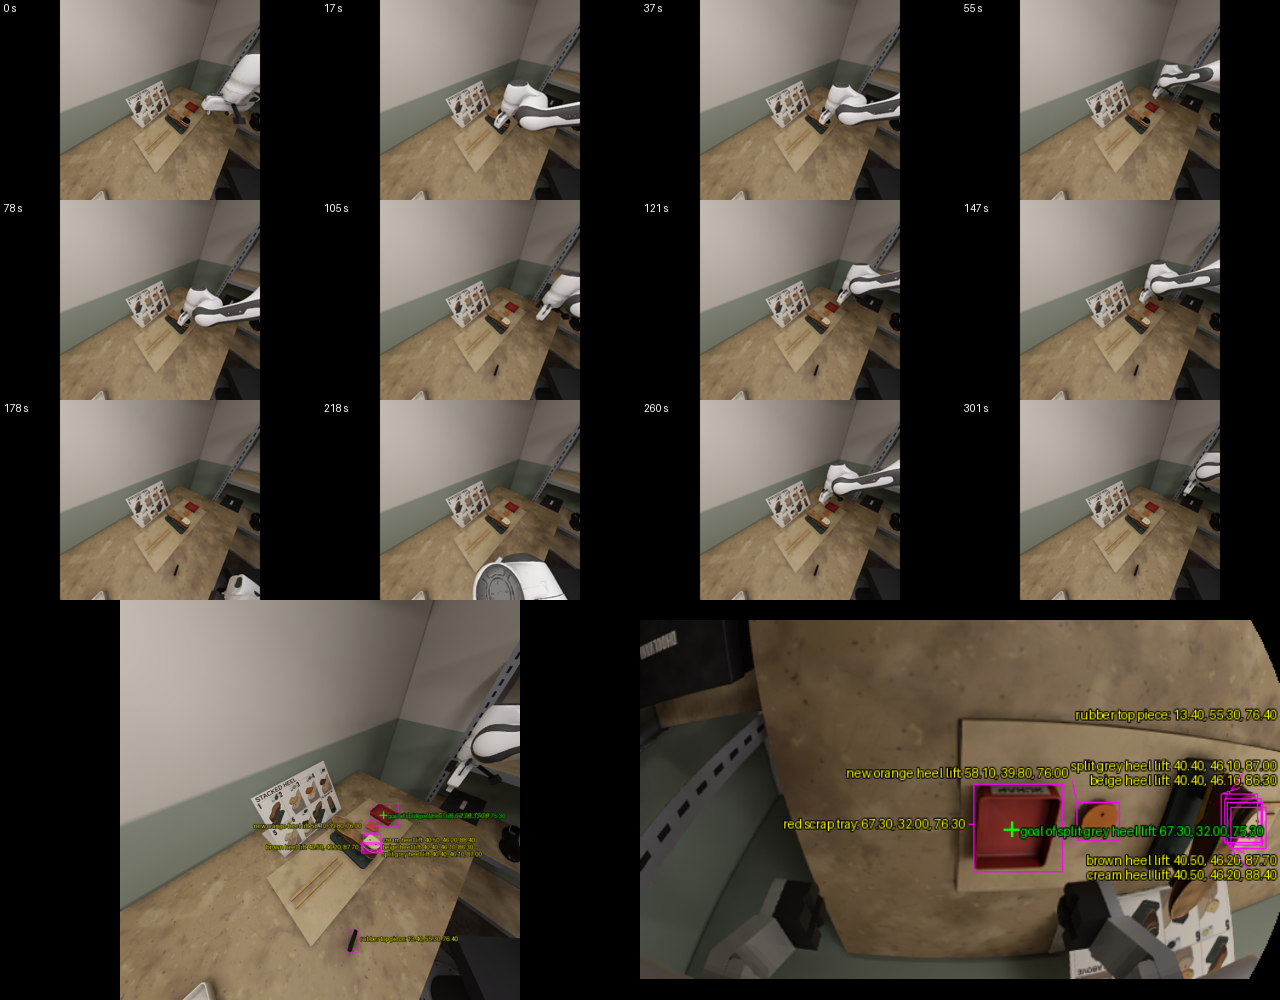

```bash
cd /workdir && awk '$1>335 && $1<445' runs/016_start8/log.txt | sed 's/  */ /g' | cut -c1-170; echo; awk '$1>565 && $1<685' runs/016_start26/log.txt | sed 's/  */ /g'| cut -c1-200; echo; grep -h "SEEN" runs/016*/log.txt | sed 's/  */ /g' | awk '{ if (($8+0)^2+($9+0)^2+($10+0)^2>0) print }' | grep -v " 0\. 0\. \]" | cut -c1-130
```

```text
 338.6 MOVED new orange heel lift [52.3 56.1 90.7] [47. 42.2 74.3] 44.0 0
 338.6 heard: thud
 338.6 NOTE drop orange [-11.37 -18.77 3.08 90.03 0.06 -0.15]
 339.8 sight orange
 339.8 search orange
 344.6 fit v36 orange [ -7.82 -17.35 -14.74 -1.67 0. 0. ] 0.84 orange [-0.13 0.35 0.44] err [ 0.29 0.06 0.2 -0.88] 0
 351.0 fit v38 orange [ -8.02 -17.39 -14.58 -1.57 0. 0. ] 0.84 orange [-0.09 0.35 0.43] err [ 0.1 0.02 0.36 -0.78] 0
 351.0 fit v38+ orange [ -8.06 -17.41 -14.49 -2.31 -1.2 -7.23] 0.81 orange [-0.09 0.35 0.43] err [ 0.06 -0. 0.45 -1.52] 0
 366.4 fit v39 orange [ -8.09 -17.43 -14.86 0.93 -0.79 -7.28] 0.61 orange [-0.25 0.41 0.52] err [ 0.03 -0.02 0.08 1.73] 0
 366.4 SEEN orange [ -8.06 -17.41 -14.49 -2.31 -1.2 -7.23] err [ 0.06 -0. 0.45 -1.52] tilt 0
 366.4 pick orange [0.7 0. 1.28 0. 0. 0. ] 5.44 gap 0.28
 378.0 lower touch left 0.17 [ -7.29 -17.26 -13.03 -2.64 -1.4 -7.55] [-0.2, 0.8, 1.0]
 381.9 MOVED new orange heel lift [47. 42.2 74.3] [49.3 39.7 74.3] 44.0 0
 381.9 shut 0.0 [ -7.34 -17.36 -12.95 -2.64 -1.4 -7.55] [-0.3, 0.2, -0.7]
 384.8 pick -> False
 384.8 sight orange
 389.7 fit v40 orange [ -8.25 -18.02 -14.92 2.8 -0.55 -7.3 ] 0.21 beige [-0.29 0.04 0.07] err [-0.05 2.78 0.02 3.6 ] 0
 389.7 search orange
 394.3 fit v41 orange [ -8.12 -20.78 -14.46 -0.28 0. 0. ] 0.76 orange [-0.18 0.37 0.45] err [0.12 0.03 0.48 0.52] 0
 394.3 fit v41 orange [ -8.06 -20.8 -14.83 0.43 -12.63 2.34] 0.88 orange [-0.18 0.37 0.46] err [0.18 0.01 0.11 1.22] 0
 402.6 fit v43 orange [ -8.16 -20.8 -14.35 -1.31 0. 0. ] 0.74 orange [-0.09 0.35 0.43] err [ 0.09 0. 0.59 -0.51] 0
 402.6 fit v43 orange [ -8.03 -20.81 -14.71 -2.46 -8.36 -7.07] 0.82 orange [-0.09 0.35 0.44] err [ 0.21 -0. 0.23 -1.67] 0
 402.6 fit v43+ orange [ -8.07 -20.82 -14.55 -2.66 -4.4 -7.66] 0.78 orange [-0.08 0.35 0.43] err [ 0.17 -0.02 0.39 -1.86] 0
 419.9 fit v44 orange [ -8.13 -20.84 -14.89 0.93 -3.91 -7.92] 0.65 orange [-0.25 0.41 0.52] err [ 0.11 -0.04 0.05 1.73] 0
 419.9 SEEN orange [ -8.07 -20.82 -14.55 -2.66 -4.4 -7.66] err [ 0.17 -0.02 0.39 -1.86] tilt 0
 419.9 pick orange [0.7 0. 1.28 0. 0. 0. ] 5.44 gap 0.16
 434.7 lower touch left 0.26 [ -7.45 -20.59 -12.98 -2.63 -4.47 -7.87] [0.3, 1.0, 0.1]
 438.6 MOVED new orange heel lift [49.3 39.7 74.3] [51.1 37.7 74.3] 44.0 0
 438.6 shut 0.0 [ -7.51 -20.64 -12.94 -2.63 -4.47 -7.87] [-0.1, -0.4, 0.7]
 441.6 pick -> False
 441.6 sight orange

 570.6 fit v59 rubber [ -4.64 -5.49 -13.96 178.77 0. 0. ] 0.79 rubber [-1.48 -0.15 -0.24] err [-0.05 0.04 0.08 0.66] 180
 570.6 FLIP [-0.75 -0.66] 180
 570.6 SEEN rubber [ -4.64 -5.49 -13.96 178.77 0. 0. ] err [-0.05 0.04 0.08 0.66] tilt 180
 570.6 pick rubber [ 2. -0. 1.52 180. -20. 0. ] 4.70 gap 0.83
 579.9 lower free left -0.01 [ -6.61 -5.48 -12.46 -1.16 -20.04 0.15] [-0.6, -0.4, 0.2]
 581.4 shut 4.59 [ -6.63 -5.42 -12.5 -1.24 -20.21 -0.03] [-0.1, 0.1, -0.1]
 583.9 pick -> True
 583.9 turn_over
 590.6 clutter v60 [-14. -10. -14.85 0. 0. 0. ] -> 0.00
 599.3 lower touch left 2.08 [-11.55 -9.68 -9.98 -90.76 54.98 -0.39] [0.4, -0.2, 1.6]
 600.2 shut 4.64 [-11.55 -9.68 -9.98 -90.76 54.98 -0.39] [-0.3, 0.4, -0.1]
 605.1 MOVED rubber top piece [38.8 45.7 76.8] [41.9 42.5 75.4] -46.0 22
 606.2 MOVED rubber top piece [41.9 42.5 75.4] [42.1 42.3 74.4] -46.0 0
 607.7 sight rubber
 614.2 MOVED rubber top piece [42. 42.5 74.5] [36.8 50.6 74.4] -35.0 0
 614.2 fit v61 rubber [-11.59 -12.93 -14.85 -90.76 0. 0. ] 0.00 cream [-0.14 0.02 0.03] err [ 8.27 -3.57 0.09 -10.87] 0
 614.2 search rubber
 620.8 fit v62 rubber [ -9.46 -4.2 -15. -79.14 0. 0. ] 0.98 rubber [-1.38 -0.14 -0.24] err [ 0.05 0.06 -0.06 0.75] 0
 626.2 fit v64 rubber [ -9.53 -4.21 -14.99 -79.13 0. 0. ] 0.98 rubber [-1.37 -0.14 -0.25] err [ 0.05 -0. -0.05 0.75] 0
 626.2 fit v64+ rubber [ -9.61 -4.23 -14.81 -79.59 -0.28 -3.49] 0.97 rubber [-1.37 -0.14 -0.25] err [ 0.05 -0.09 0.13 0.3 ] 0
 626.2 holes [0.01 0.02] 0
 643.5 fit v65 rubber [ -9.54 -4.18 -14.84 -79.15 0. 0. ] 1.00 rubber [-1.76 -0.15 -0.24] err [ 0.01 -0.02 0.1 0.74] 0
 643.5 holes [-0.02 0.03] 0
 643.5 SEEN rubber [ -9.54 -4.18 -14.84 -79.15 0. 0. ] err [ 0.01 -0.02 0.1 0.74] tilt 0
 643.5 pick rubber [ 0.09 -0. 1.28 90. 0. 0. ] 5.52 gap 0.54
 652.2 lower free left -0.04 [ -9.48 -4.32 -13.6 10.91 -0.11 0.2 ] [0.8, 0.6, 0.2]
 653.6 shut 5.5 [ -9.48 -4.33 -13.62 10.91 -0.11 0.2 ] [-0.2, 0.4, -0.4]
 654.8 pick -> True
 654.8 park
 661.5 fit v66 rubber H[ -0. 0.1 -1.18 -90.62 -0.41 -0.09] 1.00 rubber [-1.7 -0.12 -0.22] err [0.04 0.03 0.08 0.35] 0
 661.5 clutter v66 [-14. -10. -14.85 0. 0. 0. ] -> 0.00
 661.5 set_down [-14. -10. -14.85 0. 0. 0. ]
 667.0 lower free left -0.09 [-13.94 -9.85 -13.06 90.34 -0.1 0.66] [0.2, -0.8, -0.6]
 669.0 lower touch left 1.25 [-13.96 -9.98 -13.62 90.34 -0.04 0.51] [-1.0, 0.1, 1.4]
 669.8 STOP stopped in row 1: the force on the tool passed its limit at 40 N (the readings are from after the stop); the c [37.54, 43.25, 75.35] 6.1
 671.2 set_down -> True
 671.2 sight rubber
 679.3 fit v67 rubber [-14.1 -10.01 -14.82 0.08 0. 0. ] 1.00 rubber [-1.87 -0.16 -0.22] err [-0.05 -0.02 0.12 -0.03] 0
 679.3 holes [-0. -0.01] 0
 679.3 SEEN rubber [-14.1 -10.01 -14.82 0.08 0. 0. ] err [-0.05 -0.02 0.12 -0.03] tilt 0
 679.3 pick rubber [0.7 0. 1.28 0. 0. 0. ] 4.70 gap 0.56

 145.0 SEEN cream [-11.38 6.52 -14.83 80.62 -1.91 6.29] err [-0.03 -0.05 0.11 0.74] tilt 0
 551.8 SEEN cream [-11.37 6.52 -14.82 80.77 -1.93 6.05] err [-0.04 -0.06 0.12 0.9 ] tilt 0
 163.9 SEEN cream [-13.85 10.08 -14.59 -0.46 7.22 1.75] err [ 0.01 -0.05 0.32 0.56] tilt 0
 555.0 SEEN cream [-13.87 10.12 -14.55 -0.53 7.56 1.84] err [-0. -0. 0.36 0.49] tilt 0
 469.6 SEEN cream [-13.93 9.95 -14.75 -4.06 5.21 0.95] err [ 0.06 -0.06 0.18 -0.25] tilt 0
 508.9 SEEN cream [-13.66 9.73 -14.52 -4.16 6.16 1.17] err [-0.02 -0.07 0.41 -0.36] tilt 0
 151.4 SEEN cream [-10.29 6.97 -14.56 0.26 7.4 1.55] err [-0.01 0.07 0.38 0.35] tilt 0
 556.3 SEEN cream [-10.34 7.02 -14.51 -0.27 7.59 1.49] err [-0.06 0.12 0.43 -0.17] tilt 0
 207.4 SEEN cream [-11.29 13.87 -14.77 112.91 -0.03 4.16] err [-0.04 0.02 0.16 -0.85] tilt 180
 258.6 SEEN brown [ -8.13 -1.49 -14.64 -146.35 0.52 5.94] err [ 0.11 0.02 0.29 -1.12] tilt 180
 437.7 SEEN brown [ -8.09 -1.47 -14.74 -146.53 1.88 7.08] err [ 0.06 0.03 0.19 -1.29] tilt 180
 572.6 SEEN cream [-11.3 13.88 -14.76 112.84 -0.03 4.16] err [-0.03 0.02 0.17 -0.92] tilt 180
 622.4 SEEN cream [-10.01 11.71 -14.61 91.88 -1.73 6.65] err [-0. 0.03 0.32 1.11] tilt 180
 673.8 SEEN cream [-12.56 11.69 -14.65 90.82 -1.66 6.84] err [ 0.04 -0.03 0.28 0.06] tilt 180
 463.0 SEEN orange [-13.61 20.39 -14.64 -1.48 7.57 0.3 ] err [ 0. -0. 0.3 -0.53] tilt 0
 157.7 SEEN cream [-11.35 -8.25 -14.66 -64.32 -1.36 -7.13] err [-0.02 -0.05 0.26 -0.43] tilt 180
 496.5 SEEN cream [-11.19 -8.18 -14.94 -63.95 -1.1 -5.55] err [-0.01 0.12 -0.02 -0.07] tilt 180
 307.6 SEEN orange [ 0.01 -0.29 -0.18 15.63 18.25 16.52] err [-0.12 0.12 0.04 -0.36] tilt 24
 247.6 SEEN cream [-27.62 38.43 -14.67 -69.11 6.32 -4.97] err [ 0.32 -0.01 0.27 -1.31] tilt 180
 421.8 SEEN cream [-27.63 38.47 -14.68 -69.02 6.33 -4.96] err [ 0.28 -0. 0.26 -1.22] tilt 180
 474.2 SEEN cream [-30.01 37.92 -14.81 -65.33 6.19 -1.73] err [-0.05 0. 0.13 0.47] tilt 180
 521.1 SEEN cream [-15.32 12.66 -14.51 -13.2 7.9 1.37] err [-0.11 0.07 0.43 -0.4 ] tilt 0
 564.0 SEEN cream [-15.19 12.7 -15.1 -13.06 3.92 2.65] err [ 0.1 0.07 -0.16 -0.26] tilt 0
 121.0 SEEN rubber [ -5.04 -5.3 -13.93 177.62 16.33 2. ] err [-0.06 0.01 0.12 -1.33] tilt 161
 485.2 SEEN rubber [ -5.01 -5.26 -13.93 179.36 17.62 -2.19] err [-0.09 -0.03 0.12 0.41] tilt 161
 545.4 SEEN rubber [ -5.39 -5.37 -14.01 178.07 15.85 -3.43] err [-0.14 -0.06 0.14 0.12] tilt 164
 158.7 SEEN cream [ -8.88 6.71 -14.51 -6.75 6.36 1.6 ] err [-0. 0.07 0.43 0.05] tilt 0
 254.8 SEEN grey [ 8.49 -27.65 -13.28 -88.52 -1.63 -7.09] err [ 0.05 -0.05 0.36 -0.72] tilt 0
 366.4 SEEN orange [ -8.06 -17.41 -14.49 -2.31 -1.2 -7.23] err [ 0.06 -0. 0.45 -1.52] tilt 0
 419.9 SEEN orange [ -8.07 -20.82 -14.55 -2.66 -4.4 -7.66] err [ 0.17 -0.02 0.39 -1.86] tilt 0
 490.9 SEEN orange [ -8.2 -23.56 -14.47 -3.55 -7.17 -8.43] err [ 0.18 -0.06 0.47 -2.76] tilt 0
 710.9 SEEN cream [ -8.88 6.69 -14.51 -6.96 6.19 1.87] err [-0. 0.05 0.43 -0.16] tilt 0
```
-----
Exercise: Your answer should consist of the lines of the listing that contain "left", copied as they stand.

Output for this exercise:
 378.0 lower touch left 0.17 [ -7.29 -17.26 -13.03 -2.64 -1.4 -7.55] [-0.2, 0.8, 1.0]
 434.7 lower touch left 0.26 [ -7.45 -20.59 -12.98 -2.63 -4.47 -7.87] [0.3, 1.0, 0.1]
 579.9 lower free left -0.01 [ -6.61 -5.48 -12.46 -1.16 -20.04 0.15] [-0.6, -0.4, 0.2]
 599.3 lower touch left 2.08 [-11.55 -9.68 -9.98 -90.76 54.98 -0.39] [0.4, -0.2, 1.6]
 652.2 lower free left -0.04 [ -9.48 -4.32 -13.6 10.91 -0.11 0.2 ] [0.8, 0.6, 0.2]
 667.0 lower free left -0.09 [-13.94 -9.85 -13.06 90.34 -0.1 0.66] [0.2, -0.8, -0.6]
 669.0 lower touch left 1.25 [-13.96 -9.98 -13.62 90.34 -0.04 0.51] [-1.0, 0.1, 1.4]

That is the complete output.